A entrega da lei no Sinai propiciou que o pecado se manifestasse na forma de transgressão (Rm. 4:15; Gl 3:19); o pecado de Adão foi exatamente isto: a transgressão de um mandamento expressamente promulgado (Gn 2:16, 17). A partir do Sinai, portanto, o pecado se torna mais efetivamente definido como ato pecaminoso, (embora sem deixar de ser também um princípio que determine uma condição), como transgressão, à semelhança do pecado de Adão.

Há uma multiplicação deste tipo de pecado, pois agora não será apenas um que agirá como transgressor, mas todos os que se aperceberem da lei e de seus reclamos. Pelo pensamento paulino, podemos inferir que, quanto maior é o conhecimento da lei maior é a multiplicação da transgressão, isto é, quanto mais a lei se deixa revelar, mais ela se vê violada. Este é, sem dúvida, um dos mais fortes argumentos paulinos contra qualquer tentativa de salvação pela lei. Para Paulo, o papel da lei no processo da salvação humana é exatamente este: realçar o pecado como fator de perdição e incrementar a necessidade de um Salvador.

V. O segundo Adão

As perguntas 8 e 9 da lição tratam do contraste entre Adão e Cristo e seus respectivos atos.
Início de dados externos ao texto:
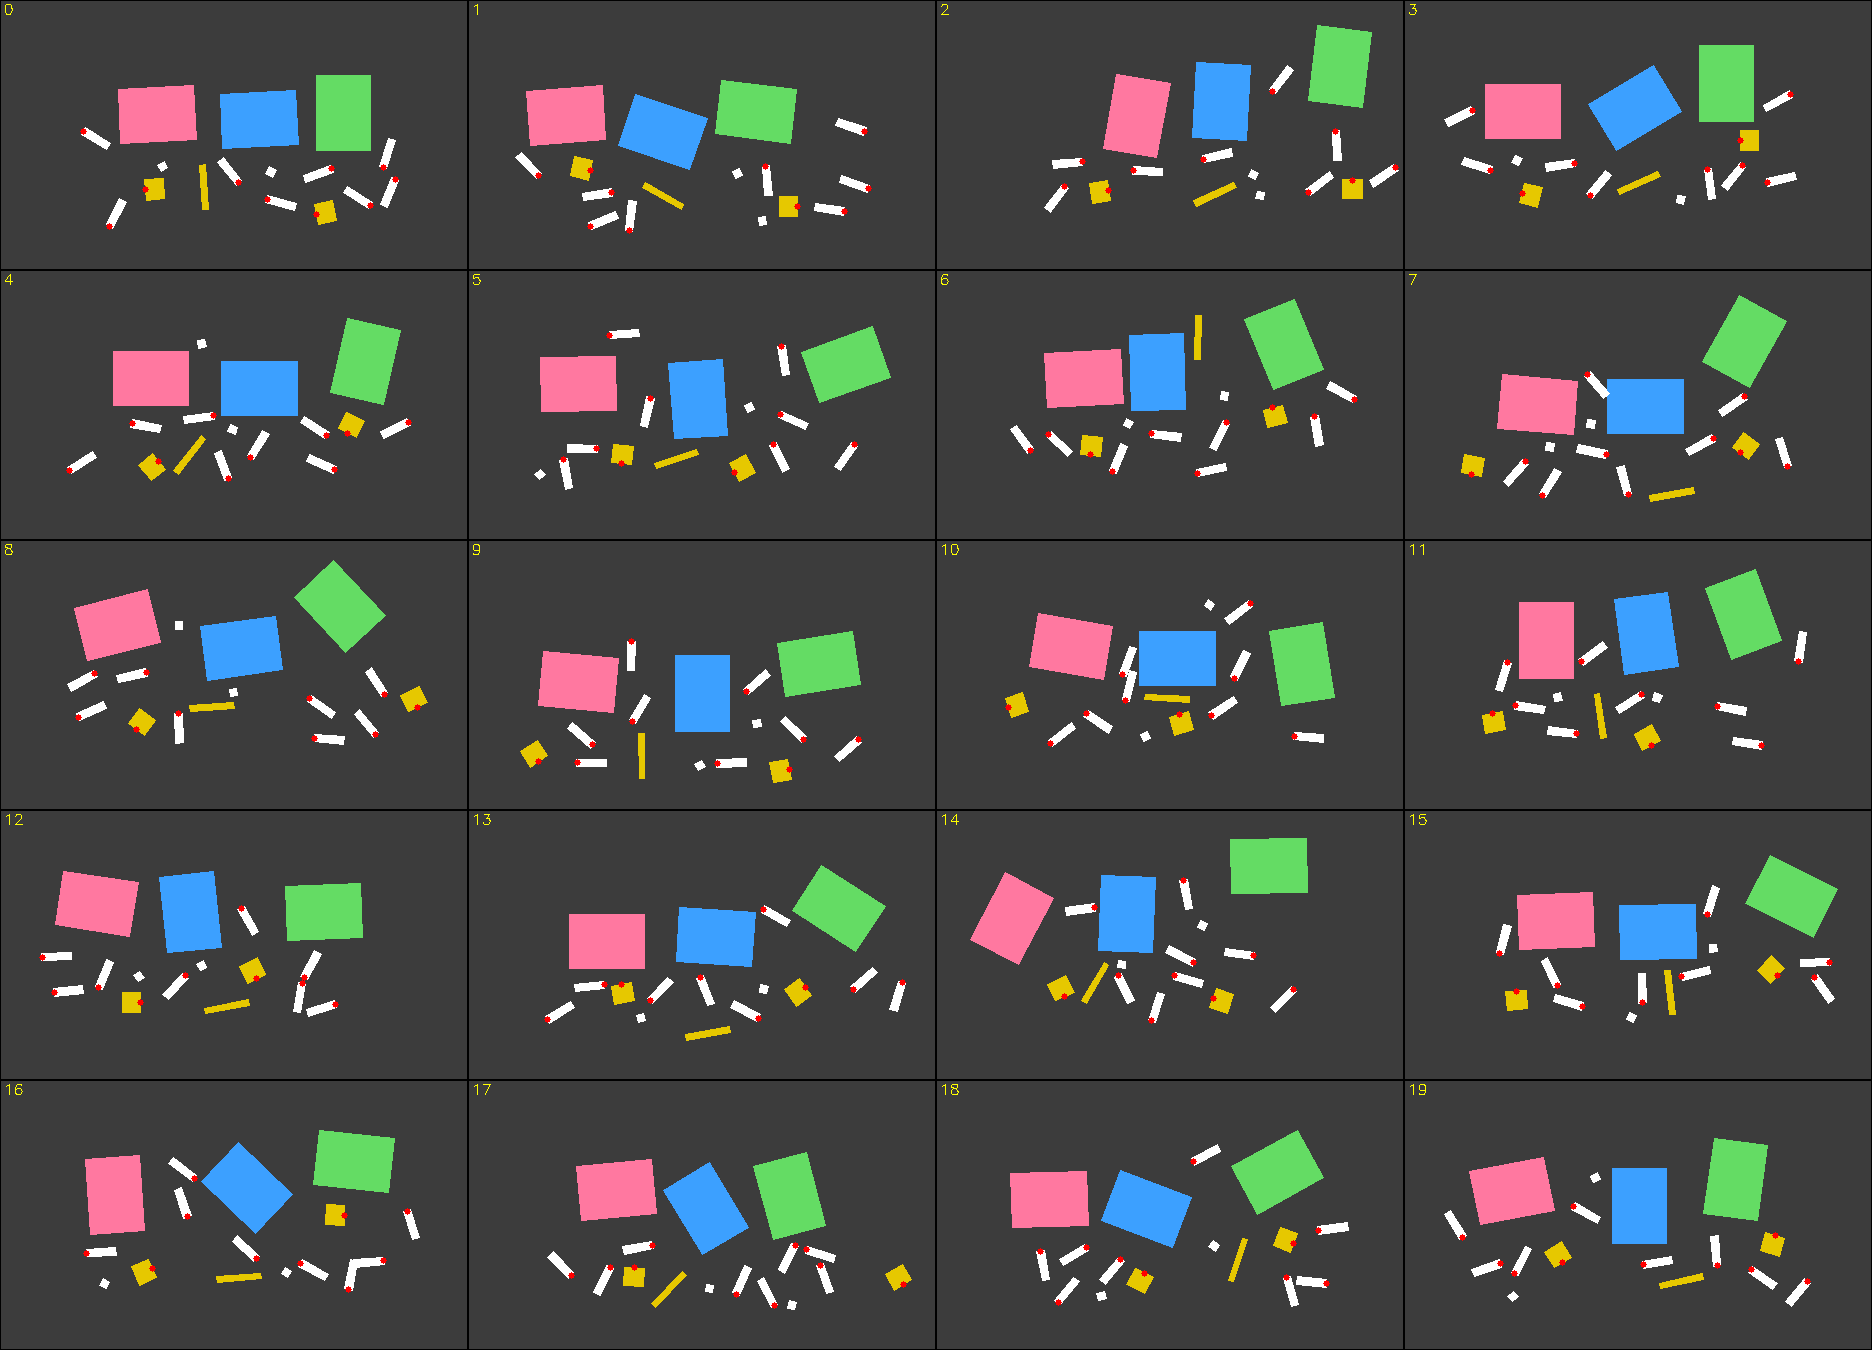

O paralelo entre ambos realça, por meio de contraste, o valor do plano de Deus. O contraste é entre o pecado do primeiro e a justiça do Segundo, e suas opostas consequências para a raça humana: morte e vida. Tanto o pecado de Adão como a justiça de Cristo são vistos como atos históricos que resultam em dois poderosos princípios que atuam no homem: o pecado e a graça. Adão e Cristo emergem como cabeças de duas completas e distintas humanidades: a perdida, vinculada a Adão pela ascendência biológica (todos descendem dele), e a restaurada, vinculada a Cristo pela fé.
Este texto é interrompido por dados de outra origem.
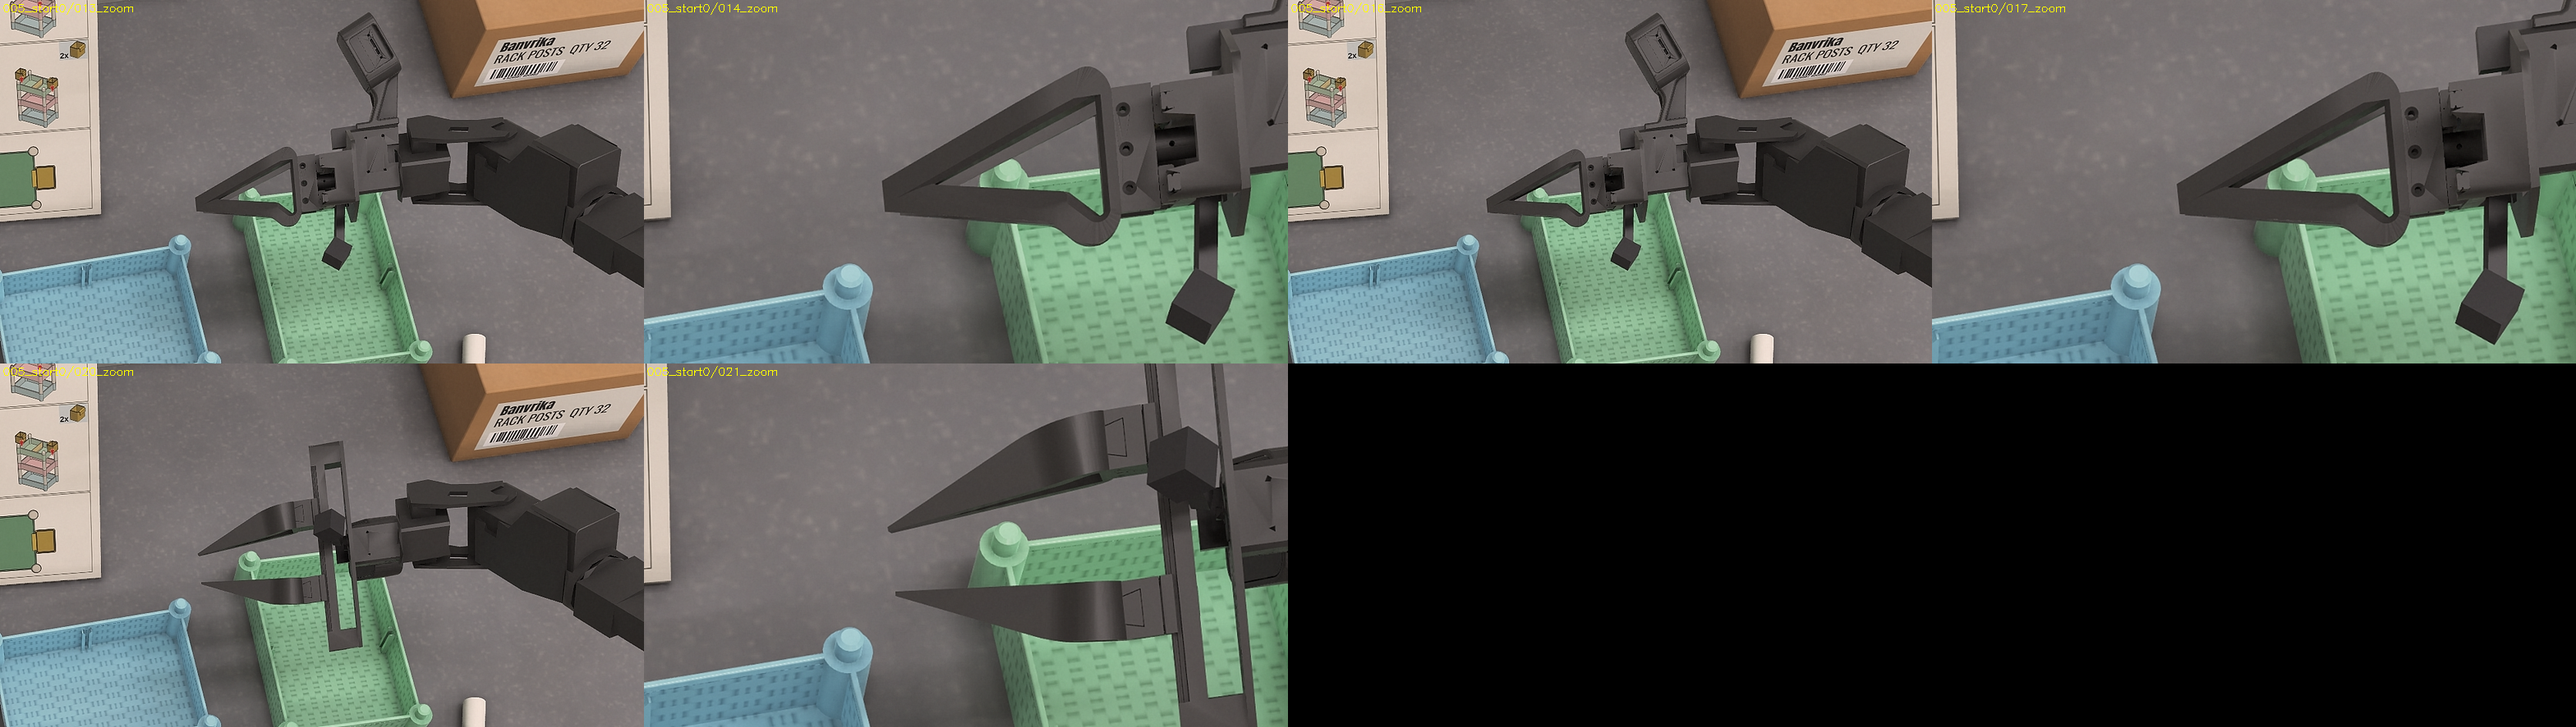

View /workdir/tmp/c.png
O contraste é assim desenvolvido:


Vs.
Adão
Cristo
15
Ofensa
dom gratuito
15
morreram muitos
dom abundante sobre muitos
16
Julgamento
Graça
16
uma só ofensa
muitas ofensas
16
Condenação
Justificação
17
reinou a morte
reinarão em vida
18
uma só ofensa
Um só ato de justiça
18
juízo sobre todos
graça sobre todos
18
para condenação
para a justificação que dá vida
19
desobediência
obediência
19
muitos se tornaram pecadores
muitos se tornarão justos
20
a lei entra para avultar a ofensa e abundar o pecado
a graça se mostra superabundante
21
o pecado reinou pela morte
a graça reinou pela justiça para a vida eterna

O que toca a cada um de nós do paralelo entre Adão e Cristo com estes contrastes de pecado (ou ofensa) e de justiça; de julgamento e de graça; e de vida e morte? Tudo, pois de cada um de nós é requerida a decisão de estarmos ou em Adão ou em Cristo. Não há uma terceira opção, como se alguém pudesse dizer: “não quero estar vinculado nem a um nem a Outro”. A neutralidade é impossível. A vinculação a Adão é biológica, e a Cristo é por fé. Mas, um vez optando por Cristo, a fé suplanta as forças orgânicas naturais.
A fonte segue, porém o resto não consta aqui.